The raw hedonism of the Western populations is very striking - I mean the way in which people are self-blinded to depth; and explicitly dedicate their lives to having (what is generally accepted to be) fun and doing (what the cool people think is) cool stuff - then telling other people about it (humbly bragging). 

This is not something really new - but has become not just public (via social media, and the 24/7 connectivity to mass media) but the basis of life, for great masses of people of all ages and classes. 


What makes it so stark is that in the 2020s there are no remotely plausible social channels for people to practice virtue while gaining life-satisfaction. 

Half a century ago there were many niches - jobs, social institutions, churches, the arts and crafts - which were generally believed to be Good. And within-which there was (apparently) opportunity to build a viable life.  

This meant that many people could do these things, join these groupings, practice these activities - and feel that they were doing something that was worthwhile in some large albeit vague sense - while still (implicitly, covertly) being hedonic. 


It seems that people don't believe this now - except maybe briefly, in adolescence. 

And even if they do believe that some thing (such as "climate activism" say) is intrinsically worthwhile; they will very soon either be disillusioned; or else must consent to enter the web of lies and self-deceptions that characterises public discourse in our era. 

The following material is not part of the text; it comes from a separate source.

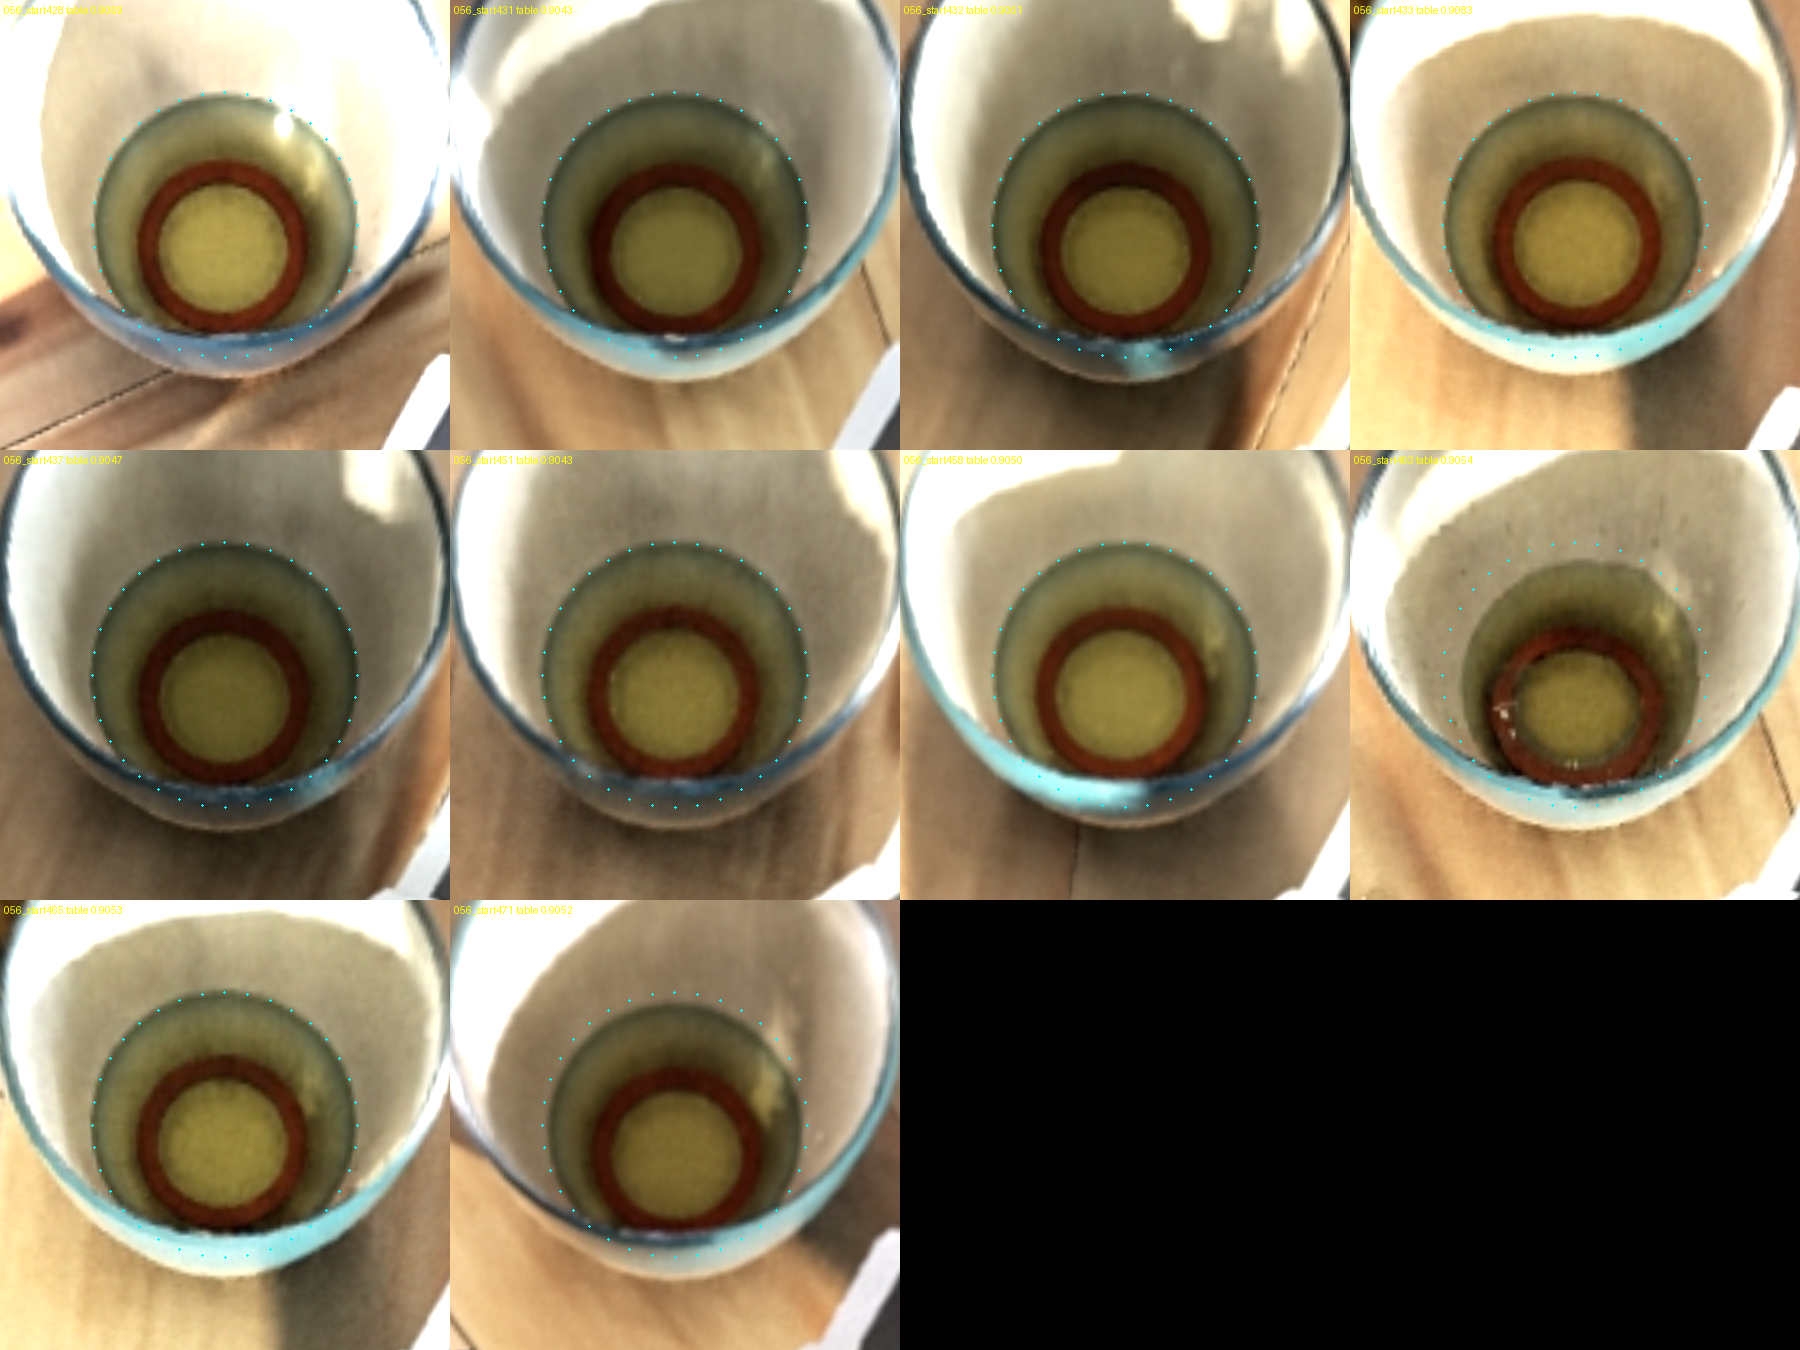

Such is the consequence of living under totalitarianism - there is allowed no autonomy of social institutions: all is brought under centralized surveillance and control - civil society is co-opted, regulated, emptied of agency, and squeezed towards extinction. 


In secular terms, and in the mainstream of life; the available choice is between honest disillusionment, nihilism, and isolated alienation on the one hand -- or immersion in The Matrix... with an attitude of quasi-compensatory pseudo-rebellion in the form of seeking the hedonic option. 

In other words; the dedication to hedonism is self-perceived as a stance of rebellion and dissent against the totalitarian system.

It isn't rebellion or dissent, of course - and there are, of course, other options...


There are other options... 

But only via developing explicit awareness of having been trapped by one's own metaphysical assumptions; by examining, critiquing, and revising the prevalent assumptions. 

And that development is something which can only happen by the active decision of each individual; by an inner quest that the great mass of Westerners absolutely refuse even to consider embarking upon.